Nishime Station (西目駅, Nishime eki) is a railway station in the city of Yurihonjō, Akita Prefecture, Japan, operated by JR East.

==Lines==
Nishime Station is served by the Uetsu Main Line, and is located 223.1 km from the terminus of the line at Niitsu Station.

==Station layout==
The station has one side platform and one island platform connected by a footbridge. The station is unstaffed.

===Platforms===

| 1 | ■ Uetsu Main Line | for Ugo-Honjō and Sakata |
| 2 | ■ Uetsu Main Line | for Akita |
| 3 | ■ Uetsu Main Line | siding |

==History==
Nishime Station opened on June 30, 1922, as a station on the Japanese Government Railways (JGR) Rikuusai Line, serving the village of Nishime, Akita.
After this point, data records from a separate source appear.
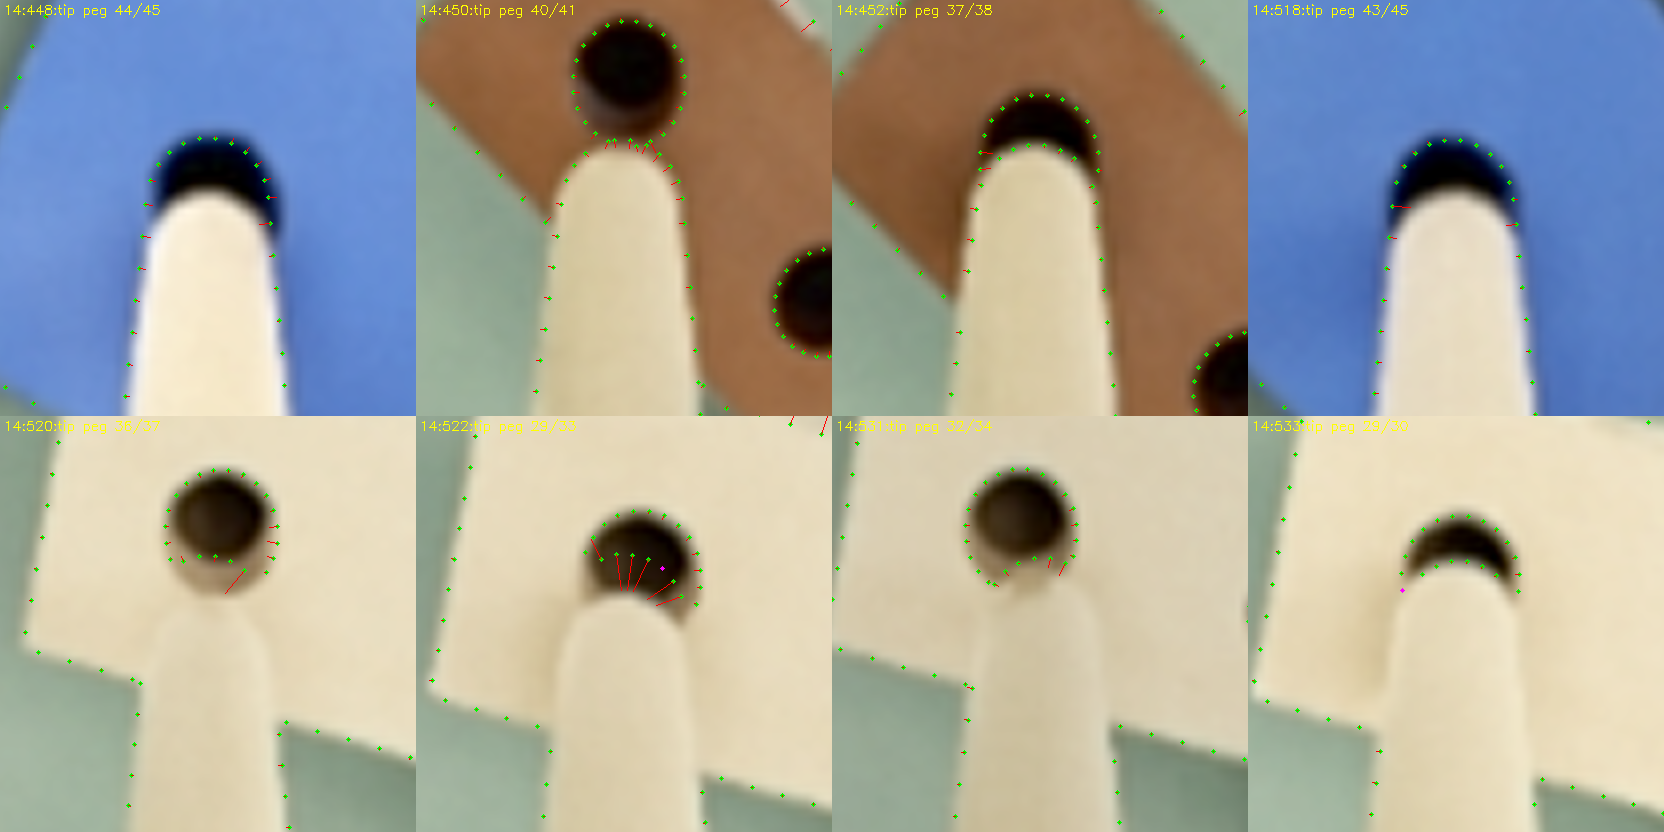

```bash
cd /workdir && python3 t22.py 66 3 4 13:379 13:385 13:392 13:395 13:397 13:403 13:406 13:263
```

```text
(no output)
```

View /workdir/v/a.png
It was switched to the control of the JGR Uetsu Main Line on April 20, 1924. The JGR became the JNR (Japan National Railway) after World War II. With the privatization of the JNR on April 1, 1987, the station came under the control of the East Japan Railway Company. A new station building was completed in February 2006.

==Passenger statistics==
In fiscal 2018, the station was used by an average of 294 passengers daily (boarding passengers only).